Laporte, who made his name with Stade Francais raising them within three years from a third division side being watched by six spectators to champions, claimed that he wasn't interested in players who had other interests outside of rugby.

"There is no distinctive Laporte style of play but I insist on each member of the team not shirking his repsonsibility and putting in hard tackles because that is the way the rest of the world plays," said Laporte, who was never capped by France but as a combative scrum-half inspired Begles Bordeaux to the 1991 championship.

"Also I absolutely insist on iron discipline and that the players apply themselves 150 percent.

"I want every one of them to talk about rugby the whole time and nothing else," he added.

Laporte, who has stripped Raphael Ibanez of the captaincy and replaced him with grizzly lock Fabien Pelous, said that he would not stand for the French playing dirty - accusations that were levelled at them after they stunned the All Blacks in the World Cup semi-final.

"We are in the shop window and have to sell our sport to the young," he said.
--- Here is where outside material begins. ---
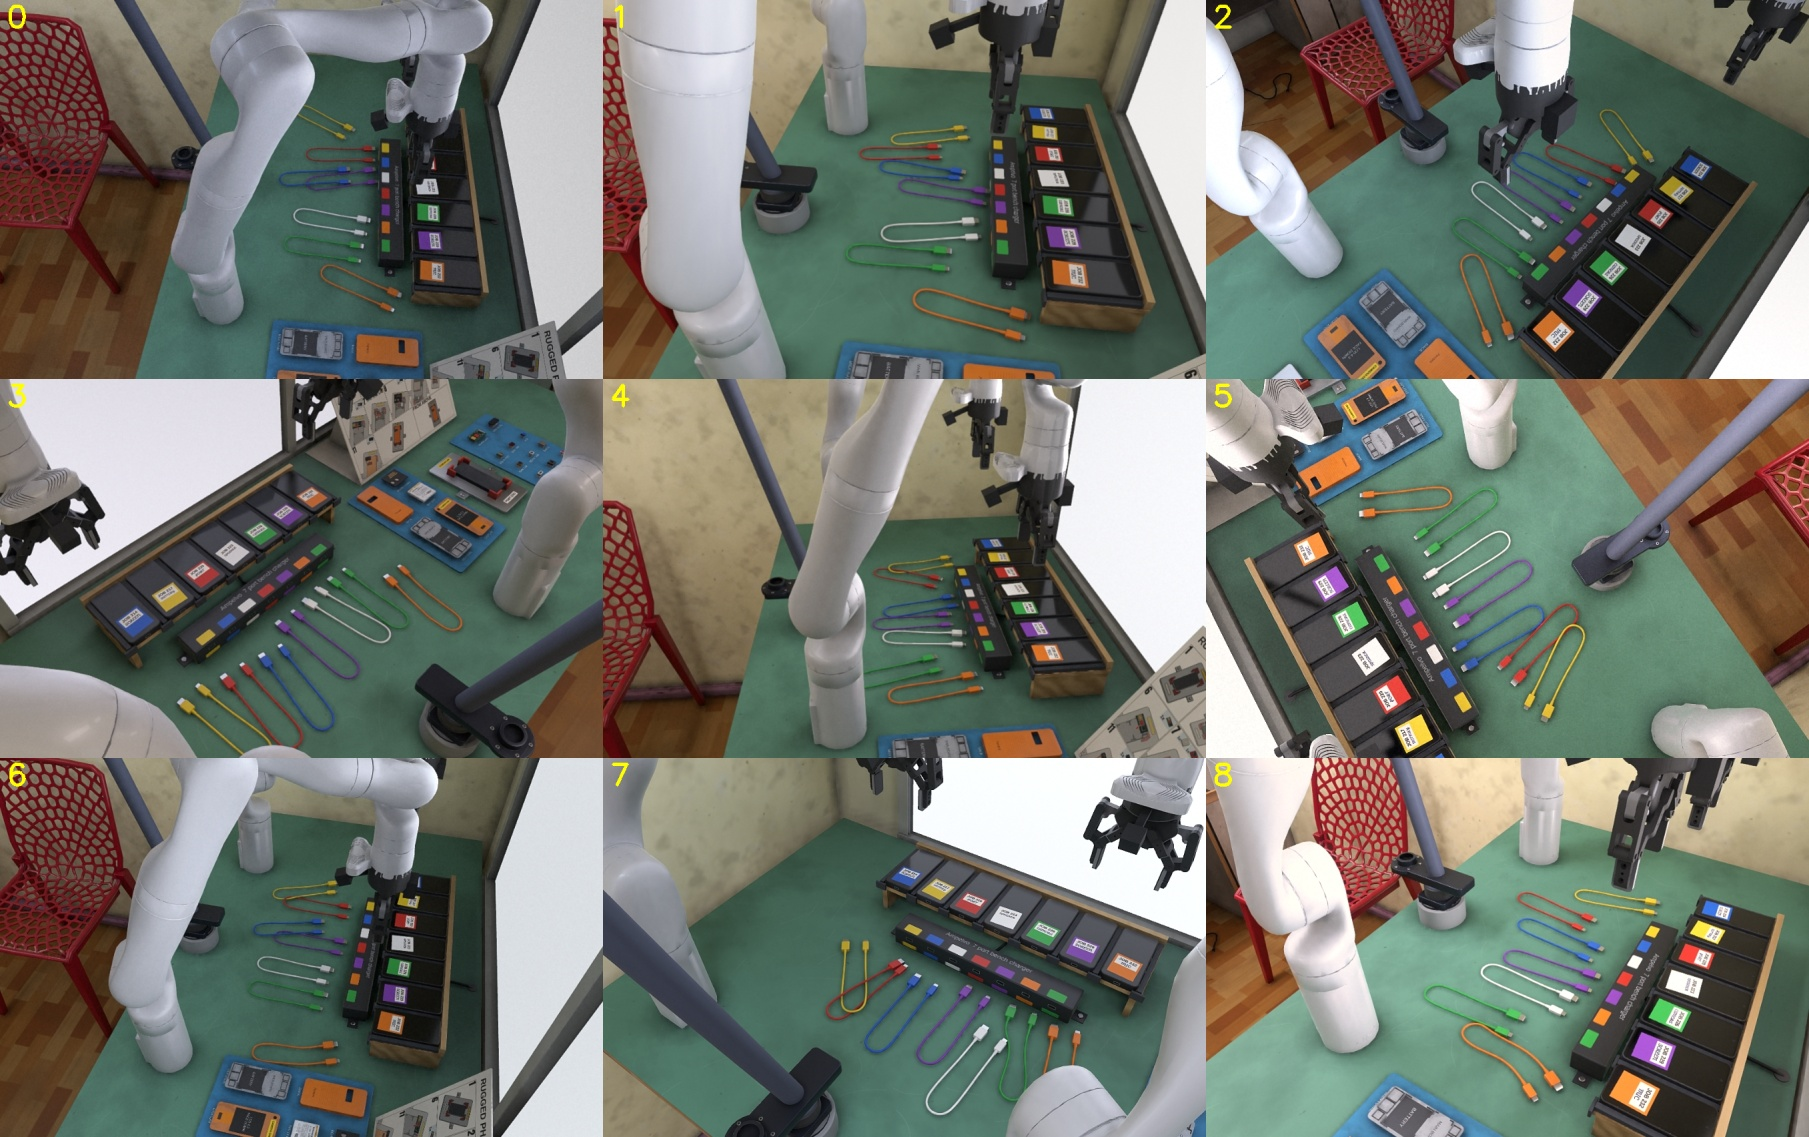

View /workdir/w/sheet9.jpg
"I am not interested in a victorious French team that plays dirty. The French team must inspire young boys to play the game and they need idols to encourage them to do that," he added.

Laporte, who said that no-one should feel he had a divine right to a place in the starting line-up and that he would not hesitate to replace them with players from the French A team, denied that he was already fashioning a team for the 2003 World Cup.

"I haven't even given it a moment's thought as it's too far away at the moment," he said.

"In any case I may not last that long!" he added.